Beetlejuice and two pals were just finishing tee-ing off when the group who were to tee off after us arrived. Polar opposites of Beetlejuice and pals, these guys sauntered up to the waiting area of this $22 public course, in a crappy area of Toronto, as if they had just won at Augusta National last week. They took one look at EL and I and started whispering and chuckling. I knew right away they had that look of "oh, great, two women playing ahead of us". It amazes me that there is still this bizarre bias in this sport. Men who think women can't drive the ball as far, aren't as accurate, will hold up their game, blah blah blah blah.....I know that look, I have seen it many times on the golf course and many times after my first tee off, I have had the pleasure of wiping that stupid look and attitude of their faces when I swing my text book swing and send the ball flying. Alas, today was not going to be the day that I would have my normally great first tee off. With Beetlejuice and pals in front and the "wanna be pros" behind us and my head about to explode from the shirt incident I knew it was going to be a stressful game for me. I was getting rattled. This is the mental aspect of the golf game that can really screw up your play. Also, I am accustomed to a much more sane and classier tee off than the insane assylum scene were were going through.

JB tee'd off, EL tee'd off and then I tee'd off and as usual I hit the ball fairly straight but not half as far as I normally would hit the ball on a hole of this yardage. We finished the hole, moved to the second hole and caught up with Beetlejuice and pals who were waiting to tee off at the third hole. JB said "Give me that guys nasty shirt so I can hand it back to them" JB ran over with the shirt and then I noticed him in a conversation with Beetlejuice. JB returned and I asked him what the intense conversation was about. JB replied "oh, he was just apologizing for his black man comment. He said he shouldn't have said it and I told him it was a stupid thing to say. He agreed and said he should not have said it" I was thinking did Beetlejuice not notice that JB, a 6ft tall black man was standing next to him when he made the comment?

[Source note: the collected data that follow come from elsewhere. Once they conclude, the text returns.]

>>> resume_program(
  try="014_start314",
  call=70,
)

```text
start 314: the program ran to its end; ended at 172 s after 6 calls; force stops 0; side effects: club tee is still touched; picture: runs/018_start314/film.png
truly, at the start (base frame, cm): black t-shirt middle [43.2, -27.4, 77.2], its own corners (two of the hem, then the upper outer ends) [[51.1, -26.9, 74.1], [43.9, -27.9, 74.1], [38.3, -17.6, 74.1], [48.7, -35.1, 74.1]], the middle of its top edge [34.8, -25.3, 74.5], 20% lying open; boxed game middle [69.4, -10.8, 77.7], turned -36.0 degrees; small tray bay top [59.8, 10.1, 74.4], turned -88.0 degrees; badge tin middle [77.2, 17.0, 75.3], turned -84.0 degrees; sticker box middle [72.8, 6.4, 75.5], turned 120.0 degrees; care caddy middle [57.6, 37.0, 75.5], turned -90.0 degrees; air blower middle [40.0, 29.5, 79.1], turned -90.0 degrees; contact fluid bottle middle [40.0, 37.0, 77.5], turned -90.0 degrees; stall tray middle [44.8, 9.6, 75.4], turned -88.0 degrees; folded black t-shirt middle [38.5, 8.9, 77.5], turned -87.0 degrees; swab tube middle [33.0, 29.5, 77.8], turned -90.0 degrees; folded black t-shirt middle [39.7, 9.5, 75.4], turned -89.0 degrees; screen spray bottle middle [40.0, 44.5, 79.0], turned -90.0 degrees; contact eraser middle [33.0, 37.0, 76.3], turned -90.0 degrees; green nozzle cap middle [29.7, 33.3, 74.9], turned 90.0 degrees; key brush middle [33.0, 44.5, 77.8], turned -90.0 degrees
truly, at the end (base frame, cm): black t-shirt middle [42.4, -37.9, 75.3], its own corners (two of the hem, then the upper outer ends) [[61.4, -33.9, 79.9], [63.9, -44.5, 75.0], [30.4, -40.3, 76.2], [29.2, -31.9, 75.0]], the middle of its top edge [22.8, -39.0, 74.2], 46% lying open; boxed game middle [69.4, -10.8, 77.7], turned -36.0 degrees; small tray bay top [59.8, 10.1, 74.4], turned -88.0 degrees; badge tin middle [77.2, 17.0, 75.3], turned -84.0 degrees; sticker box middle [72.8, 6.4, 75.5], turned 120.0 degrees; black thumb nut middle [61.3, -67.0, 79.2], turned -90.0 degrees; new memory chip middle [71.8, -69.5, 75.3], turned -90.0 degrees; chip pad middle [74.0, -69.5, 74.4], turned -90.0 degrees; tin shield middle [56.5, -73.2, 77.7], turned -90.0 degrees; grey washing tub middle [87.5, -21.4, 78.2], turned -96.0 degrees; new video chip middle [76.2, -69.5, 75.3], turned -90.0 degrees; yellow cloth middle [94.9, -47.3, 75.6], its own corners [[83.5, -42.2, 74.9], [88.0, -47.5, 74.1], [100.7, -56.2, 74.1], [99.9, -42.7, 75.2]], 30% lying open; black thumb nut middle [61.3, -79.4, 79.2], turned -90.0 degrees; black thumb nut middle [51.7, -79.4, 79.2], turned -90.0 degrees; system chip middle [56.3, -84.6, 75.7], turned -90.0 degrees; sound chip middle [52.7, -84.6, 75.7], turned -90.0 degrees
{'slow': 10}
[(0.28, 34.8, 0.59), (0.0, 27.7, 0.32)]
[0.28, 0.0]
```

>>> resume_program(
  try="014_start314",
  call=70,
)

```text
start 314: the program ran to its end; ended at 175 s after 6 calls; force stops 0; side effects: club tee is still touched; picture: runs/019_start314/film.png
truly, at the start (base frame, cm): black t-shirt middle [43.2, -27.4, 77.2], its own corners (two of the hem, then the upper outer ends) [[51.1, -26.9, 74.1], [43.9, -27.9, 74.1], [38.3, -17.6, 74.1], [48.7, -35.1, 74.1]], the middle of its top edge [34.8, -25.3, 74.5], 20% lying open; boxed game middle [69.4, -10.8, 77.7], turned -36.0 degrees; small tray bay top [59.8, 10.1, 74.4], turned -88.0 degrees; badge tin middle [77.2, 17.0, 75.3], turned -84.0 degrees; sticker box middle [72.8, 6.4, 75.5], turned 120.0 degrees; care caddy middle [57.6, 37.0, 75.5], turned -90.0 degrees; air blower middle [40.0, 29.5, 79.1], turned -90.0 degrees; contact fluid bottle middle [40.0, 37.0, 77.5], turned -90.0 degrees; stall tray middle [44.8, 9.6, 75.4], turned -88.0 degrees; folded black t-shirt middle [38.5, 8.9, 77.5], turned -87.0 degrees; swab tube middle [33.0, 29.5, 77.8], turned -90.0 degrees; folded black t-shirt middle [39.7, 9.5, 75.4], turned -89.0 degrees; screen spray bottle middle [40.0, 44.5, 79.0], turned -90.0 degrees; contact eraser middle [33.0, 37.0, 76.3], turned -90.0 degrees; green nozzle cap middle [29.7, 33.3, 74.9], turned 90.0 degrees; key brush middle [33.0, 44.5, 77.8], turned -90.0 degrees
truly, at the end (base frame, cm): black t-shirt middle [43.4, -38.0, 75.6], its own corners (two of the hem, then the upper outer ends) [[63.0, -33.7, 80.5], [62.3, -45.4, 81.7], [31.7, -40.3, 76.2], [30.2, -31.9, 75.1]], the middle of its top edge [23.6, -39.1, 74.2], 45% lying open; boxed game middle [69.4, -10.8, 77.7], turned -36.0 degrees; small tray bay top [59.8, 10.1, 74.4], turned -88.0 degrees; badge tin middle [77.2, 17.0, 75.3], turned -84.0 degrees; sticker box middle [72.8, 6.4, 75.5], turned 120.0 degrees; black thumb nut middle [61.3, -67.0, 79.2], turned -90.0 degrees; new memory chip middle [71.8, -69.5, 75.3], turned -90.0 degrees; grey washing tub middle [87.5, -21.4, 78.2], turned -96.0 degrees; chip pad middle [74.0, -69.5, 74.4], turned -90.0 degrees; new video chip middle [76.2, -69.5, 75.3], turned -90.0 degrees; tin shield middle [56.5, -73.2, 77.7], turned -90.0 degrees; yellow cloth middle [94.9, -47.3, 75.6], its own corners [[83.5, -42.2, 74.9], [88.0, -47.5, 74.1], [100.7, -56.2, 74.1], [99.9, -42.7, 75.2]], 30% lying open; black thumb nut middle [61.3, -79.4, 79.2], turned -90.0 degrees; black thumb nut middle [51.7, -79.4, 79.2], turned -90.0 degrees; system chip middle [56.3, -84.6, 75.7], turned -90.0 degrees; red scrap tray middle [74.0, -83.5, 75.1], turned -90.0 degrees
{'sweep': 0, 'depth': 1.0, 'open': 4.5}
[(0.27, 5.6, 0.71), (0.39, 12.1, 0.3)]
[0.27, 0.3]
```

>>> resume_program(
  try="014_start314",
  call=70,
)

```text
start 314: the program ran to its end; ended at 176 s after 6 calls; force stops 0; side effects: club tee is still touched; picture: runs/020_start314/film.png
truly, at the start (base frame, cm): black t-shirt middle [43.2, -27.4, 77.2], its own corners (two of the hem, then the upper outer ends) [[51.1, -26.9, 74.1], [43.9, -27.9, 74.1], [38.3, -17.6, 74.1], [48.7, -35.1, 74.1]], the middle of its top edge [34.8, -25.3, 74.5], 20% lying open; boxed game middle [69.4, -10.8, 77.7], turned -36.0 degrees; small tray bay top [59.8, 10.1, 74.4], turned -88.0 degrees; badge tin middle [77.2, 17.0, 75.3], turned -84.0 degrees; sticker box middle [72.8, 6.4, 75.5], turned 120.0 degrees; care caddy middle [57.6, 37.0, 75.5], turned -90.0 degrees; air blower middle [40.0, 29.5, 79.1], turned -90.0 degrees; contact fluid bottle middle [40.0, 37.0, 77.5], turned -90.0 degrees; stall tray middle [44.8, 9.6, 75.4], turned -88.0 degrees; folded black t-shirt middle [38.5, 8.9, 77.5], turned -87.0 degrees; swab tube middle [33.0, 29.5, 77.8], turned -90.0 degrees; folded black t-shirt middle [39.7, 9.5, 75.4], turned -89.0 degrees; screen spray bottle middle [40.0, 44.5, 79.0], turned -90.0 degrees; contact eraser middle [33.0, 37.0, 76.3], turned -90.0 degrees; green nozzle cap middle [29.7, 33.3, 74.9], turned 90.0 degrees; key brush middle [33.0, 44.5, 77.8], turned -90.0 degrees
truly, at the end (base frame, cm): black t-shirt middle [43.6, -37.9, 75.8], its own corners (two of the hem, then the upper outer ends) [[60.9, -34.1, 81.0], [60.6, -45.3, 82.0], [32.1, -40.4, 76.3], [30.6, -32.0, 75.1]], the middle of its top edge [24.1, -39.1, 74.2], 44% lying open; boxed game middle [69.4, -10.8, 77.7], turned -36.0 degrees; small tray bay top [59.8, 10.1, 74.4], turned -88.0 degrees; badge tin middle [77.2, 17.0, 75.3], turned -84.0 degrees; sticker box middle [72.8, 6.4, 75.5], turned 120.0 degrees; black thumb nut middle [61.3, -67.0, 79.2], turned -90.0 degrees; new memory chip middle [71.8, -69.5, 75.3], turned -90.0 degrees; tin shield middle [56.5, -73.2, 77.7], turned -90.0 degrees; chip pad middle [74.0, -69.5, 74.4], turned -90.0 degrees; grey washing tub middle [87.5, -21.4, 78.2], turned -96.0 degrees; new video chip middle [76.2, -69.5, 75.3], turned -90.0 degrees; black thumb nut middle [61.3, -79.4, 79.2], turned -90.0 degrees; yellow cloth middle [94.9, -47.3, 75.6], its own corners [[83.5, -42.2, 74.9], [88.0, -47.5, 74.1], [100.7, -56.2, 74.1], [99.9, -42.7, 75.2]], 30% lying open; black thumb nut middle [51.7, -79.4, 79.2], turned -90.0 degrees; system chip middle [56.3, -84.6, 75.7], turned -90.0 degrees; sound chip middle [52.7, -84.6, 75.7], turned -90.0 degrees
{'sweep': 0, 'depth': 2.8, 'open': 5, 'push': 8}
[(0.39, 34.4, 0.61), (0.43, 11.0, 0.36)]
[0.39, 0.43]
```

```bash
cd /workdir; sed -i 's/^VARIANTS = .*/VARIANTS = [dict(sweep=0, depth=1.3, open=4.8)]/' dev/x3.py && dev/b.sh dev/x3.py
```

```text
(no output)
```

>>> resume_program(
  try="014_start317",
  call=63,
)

A few more holes were played when we noticed that Beetlejuice and pals, who were actually pretty accurate golfers, were playing increasingly worse. We then noticed the pungent odour of cannabis coming from their direction. Now, I don't care if people want to smoke pot but I am thinking on a public golf course at 2:30 pm in the afternoon? it may not be the right time. There were plenty of Dads with kids on the course and Mums with kids out for the afternoon. JB also mentioned that he had noticed that they had a hidden cooler in their bag. So, not only were they smoking joints but they were getting piss drunk on booze. It was going to be a sloooooow back 9. We had the trailer trash degenerates in front of us and the obnoxious "wanna be pros" behind us who seemed to blame their having to wait to tee off at each hole on us. Not sure how they did not notice that we were waiting for Beetlejuice and his pals to finish each hole and that Beetlejuice and pals were also waiting for a slow group of four who were ahead of them. I guess it was easier to blame their delay in game on the only two women on the course.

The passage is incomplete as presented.